SenseTime's SenseTime Jueying has officially launched Sage, an on-device multimodal agent foundation model designed for smart cockpits. Utilizing a Mixture-of-Experts (MoE) architecture, Sage features 32B total parameters with only 3B activated parameters, optimized for deployment on the NVIDIA Orin X platform. The model achieved a 94% best task completion rate on the PinchBench benchmark, outperforming several major cloud-based models including Claude-Opus-4.6 and GPT-5.4. To achieve this performance, SenseTime integrated two proprietary post-training technologies: SCOUT (Sub-Scale Collaboration On Unseen Tasks), which uses a lightweight model to guide learning and reduces GPU hour consumption by 60%, and ERL (Erasable Reinforcement Learning), which enables the model to identify and correct errors during multi-step reasoning to improve task success rates.
The release of Sage addresses a critical bottleneck in the automotive AI industry: the trade-off between cloud-based intelligence and edge-based latency. While cloud models offer high reasoning capabilities, they suffer from high token costs and latency; conversely, traditional edge models lack the complexity required for true agentic behavior. By achieving high reasoning density with low activated parameter counts, Sage enables vehicles to move from simple command response to complex task execution, such as multi-step planning and environmental perception, without relying on constant cloud connectivity. This positions SenseTime to compete directly in the growing intelligent cockpit market where real-time, autonomous agency is becoming a primary differentiator.

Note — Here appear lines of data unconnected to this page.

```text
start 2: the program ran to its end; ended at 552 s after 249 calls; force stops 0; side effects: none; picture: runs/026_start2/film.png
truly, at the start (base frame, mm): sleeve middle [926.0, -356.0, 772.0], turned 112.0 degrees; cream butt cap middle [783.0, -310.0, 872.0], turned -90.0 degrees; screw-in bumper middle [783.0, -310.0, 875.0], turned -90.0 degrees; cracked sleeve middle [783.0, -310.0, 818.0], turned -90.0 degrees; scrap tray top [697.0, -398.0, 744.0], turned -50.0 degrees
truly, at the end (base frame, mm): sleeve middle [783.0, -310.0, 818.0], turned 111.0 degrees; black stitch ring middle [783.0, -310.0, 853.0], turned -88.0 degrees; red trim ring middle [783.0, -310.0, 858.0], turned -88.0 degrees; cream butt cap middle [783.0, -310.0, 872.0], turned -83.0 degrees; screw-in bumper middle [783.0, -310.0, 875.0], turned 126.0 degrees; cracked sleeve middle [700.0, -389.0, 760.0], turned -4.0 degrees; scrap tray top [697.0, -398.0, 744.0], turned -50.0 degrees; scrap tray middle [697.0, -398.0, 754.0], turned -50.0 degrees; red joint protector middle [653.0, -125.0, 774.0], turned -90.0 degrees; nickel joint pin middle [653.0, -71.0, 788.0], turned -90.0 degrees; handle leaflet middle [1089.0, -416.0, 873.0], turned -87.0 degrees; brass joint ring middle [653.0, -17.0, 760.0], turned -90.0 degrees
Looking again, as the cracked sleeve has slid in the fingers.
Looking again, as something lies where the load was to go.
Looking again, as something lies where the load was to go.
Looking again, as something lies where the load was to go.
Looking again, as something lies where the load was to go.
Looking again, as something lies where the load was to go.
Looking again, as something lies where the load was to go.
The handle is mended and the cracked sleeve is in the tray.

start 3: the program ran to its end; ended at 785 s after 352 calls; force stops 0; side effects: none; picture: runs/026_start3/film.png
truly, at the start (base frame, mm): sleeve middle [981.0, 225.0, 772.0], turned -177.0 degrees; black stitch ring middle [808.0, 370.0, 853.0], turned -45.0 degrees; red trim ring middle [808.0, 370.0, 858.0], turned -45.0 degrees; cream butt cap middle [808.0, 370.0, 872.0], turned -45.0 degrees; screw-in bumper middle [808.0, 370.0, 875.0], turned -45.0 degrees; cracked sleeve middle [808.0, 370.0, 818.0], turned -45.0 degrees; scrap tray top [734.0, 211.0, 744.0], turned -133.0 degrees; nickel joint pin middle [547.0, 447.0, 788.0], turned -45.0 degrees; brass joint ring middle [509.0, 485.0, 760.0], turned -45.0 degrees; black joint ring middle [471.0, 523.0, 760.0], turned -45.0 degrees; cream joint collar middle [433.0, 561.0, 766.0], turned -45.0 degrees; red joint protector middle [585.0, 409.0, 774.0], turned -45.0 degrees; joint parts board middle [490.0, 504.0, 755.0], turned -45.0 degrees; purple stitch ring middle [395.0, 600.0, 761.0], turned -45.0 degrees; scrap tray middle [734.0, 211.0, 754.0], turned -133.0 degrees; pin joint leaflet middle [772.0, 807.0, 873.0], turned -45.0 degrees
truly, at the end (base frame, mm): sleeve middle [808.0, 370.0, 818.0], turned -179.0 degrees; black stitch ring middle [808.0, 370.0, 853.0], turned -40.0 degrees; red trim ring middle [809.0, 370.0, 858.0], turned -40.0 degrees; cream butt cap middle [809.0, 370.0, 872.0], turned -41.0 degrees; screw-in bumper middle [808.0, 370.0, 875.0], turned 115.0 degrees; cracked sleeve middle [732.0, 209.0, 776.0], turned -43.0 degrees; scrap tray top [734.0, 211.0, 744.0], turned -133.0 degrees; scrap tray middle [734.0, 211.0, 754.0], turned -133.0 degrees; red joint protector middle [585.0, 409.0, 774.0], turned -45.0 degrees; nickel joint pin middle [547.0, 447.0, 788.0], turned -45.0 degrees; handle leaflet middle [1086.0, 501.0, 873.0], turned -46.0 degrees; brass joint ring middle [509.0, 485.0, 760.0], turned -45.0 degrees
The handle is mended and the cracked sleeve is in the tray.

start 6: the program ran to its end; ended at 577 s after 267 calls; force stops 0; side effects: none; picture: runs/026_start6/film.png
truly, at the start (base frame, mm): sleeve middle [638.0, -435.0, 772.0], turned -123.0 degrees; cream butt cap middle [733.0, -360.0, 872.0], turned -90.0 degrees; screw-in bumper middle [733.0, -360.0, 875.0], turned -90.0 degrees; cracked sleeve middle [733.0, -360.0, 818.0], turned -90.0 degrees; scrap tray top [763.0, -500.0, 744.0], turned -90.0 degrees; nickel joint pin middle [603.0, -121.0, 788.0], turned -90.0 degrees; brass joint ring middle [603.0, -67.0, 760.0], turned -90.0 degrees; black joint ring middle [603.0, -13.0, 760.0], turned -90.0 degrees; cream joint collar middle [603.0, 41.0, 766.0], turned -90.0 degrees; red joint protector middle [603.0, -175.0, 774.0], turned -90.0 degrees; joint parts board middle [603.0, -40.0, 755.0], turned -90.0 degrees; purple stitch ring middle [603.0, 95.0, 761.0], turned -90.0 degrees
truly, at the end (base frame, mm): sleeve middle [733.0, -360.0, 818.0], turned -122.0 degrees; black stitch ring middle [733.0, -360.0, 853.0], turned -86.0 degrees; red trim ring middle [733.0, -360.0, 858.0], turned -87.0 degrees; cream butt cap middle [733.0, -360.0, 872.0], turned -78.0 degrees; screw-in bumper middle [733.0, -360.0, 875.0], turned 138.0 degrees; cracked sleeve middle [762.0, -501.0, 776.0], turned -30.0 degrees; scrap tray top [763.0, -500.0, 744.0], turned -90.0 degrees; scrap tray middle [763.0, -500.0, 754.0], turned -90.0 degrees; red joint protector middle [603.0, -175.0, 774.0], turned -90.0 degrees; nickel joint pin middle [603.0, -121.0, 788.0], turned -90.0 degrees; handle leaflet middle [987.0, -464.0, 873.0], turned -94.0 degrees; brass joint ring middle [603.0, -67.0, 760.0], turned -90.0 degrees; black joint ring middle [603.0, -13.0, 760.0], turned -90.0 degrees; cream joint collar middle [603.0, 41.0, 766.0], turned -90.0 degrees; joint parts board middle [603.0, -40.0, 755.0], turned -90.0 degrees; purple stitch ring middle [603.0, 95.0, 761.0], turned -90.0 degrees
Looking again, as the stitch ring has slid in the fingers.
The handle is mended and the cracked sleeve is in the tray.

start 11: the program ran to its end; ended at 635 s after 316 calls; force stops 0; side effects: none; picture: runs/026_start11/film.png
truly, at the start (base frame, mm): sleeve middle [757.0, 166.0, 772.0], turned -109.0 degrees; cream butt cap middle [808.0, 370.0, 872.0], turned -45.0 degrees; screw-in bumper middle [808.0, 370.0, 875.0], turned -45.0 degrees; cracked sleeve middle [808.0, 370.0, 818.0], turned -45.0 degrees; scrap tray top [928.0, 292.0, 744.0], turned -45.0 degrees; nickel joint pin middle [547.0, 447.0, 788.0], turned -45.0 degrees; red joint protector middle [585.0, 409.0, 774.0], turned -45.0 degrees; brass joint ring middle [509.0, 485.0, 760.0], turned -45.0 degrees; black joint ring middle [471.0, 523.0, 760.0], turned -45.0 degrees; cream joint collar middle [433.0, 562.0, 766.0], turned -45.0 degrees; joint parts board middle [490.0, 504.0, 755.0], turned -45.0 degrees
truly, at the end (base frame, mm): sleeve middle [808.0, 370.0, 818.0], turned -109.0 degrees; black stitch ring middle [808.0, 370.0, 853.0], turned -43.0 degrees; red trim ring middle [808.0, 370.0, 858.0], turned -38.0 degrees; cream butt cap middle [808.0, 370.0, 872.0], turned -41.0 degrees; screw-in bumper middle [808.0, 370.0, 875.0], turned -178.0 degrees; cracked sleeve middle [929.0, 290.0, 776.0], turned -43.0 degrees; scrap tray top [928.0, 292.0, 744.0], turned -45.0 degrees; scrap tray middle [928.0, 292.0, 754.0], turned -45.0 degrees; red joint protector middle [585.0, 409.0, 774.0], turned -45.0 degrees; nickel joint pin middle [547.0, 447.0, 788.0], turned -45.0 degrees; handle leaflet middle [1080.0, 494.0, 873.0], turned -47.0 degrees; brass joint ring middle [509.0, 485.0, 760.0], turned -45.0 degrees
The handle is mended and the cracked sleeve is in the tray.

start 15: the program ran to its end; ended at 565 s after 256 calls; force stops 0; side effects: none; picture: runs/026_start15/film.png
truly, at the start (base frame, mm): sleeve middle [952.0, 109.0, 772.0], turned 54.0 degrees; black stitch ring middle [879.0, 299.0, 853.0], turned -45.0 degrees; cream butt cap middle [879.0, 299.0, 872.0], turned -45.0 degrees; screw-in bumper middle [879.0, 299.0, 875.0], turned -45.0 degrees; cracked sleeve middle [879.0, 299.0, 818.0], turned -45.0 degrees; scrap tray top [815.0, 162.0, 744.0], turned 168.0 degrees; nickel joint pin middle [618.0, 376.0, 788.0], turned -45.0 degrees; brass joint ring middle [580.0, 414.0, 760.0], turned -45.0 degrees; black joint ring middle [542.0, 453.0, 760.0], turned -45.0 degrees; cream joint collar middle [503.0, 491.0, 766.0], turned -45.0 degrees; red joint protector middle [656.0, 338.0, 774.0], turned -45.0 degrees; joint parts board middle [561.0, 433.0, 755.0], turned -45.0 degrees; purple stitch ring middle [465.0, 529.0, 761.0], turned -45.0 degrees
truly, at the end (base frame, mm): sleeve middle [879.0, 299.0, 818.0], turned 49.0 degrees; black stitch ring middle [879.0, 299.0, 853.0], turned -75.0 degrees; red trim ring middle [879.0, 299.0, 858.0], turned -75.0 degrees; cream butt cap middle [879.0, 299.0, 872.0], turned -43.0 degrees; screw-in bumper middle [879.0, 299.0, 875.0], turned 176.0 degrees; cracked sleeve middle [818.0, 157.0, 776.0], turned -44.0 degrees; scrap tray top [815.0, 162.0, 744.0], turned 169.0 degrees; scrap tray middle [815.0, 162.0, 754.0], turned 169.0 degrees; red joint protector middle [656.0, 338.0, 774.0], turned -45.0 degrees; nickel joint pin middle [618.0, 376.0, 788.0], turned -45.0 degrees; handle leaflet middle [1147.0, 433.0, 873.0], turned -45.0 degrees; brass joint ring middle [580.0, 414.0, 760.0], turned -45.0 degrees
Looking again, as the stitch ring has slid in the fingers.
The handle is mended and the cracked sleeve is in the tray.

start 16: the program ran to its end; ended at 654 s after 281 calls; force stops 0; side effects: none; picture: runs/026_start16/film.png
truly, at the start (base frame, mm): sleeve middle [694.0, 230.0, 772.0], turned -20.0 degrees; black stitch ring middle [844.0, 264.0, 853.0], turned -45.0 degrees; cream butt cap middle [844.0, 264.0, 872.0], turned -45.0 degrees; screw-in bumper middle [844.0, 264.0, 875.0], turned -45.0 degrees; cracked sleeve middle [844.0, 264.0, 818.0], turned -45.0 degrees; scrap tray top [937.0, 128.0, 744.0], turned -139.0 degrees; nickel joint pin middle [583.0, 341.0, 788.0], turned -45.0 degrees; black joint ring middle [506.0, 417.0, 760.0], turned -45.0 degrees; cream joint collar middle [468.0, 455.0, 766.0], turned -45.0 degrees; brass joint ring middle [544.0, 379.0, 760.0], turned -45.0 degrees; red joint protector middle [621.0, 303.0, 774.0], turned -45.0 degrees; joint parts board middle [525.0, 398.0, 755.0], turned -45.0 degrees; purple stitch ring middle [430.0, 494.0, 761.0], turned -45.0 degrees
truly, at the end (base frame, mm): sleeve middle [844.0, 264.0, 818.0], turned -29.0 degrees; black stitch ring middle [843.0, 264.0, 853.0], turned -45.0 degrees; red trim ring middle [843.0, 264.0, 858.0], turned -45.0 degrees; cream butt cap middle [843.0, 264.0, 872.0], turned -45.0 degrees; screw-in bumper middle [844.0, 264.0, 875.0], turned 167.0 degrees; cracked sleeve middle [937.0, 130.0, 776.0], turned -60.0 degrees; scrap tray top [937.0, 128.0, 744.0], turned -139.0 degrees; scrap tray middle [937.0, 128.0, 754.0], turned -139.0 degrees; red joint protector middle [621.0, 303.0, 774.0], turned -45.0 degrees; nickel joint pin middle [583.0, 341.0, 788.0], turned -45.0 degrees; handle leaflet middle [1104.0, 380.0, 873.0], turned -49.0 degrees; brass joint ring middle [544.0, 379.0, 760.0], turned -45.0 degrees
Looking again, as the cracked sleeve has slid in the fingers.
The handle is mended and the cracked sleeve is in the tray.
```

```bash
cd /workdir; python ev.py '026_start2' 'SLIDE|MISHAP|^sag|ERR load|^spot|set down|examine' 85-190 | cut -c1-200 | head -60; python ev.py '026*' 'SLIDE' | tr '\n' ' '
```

From an industry perspective, SenseTime is pivoting toward a highly specialized vertical application of agentic AI. The success of the SCOUT and ERL frameworks suggests that the next frontier of edge AI efficiency lies in sophisticated post-training methodologies rather than raw parameter scaling. By demonstrating that a 3B activated parameter model can outperform massive cloud models on task-oriented benchmarks like PinchBench, SenseTime is providing a blueprint for hardware-constrained environments. As automotive manufacturers seek to integrate deeply intelligent, low-latency assistants, SenseTime's ability to deliver high-performance agents on existing silicon like the NVIDIA Orin X makes them a significant player in the intelligent vehicle ecosystem.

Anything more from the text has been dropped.